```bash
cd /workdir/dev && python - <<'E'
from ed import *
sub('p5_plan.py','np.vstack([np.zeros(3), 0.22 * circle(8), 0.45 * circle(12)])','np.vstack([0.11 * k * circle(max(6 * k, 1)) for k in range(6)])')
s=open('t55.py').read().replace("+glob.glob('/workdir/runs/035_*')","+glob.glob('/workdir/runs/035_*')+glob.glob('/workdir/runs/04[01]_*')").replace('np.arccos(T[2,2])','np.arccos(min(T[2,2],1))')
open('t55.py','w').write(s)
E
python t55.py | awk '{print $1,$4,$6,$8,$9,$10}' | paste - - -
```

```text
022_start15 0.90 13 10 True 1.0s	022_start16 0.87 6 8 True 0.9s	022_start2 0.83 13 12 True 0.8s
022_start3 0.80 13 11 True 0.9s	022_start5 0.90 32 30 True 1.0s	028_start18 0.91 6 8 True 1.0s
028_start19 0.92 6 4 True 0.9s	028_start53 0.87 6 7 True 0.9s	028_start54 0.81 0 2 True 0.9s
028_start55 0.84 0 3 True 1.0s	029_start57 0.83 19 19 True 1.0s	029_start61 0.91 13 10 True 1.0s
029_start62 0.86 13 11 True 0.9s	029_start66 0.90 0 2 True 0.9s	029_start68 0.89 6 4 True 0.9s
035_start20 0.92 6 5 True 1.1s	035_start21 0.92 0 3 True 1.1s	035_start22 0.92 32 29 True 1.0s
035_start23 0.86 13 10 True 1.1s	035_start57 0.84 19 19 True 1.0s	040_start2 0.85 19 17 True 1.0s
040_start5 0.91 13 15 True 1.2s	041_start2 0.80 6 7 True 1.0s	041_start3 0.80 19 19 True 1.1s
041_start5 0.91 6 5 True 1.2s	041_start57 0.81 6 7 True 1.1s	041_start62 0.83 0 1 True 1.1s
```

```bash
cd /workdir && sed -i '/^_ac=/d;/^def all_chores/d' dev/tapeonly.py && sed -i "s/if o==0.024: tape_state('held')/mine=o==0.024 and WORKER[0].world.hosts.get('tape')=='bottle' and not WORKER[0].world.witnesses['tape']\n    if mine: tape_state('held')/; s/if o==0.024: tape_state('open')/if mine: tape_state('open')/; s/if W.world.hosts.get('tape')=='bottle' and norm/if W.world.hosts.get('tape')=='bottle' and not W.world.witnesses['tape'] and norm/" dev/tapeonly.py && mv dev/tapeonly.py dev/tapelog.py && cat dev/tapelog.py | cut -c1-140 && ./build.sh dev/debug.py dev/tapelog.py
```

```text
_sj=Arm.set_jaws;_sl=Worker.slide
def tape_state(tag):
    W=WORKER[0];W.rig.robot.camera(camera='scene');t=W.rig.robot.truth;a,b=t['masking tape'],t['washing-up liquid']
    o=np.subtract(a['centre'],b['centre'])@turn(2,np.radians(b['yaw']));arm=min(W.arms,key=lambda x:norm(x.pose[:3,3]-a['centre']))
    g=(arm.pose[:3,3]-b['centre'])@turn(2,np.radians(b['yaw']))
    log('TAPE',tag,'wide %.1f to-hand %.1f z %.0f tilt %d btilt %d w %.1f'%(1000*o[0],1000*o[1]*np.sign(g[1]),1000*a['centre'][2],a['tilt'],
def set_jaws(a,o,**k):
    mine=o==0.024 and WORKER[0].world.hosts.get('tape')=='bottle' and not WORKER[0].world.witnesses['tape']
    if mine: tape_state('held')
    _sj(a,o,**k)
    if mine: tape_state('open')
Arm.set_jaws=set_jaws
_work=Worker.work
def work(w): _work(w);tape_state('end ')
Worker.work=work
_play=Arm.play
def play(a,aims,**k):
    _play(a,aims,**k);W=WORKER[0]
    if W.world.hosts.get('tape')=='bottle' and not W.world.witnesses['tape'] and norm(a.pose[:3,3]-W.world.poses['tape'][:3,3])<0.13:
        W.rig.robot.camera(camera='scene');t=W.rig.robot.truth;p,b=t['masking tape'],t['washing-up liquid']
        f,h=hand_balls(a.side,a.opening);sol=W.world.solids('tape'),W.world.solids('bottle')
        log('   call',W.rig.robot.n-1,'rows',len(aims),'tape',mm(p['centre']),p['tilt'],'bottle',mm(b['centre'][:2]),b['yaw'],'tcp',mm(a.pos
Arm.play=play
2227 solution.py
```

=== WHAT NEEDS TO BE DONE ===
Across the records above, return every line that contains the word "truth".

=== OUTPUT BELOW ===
    W=WORKER[0];W.rig.robot.camera(camera='scene');t=W.rig.robot.truth;a,b=t['masking tape'],t['washing-up liquid']
        W.rig.robot.camera(camera='scene');t=W.rig.robot.truth;p,b=t['masking tape'],t['washing-up liquid']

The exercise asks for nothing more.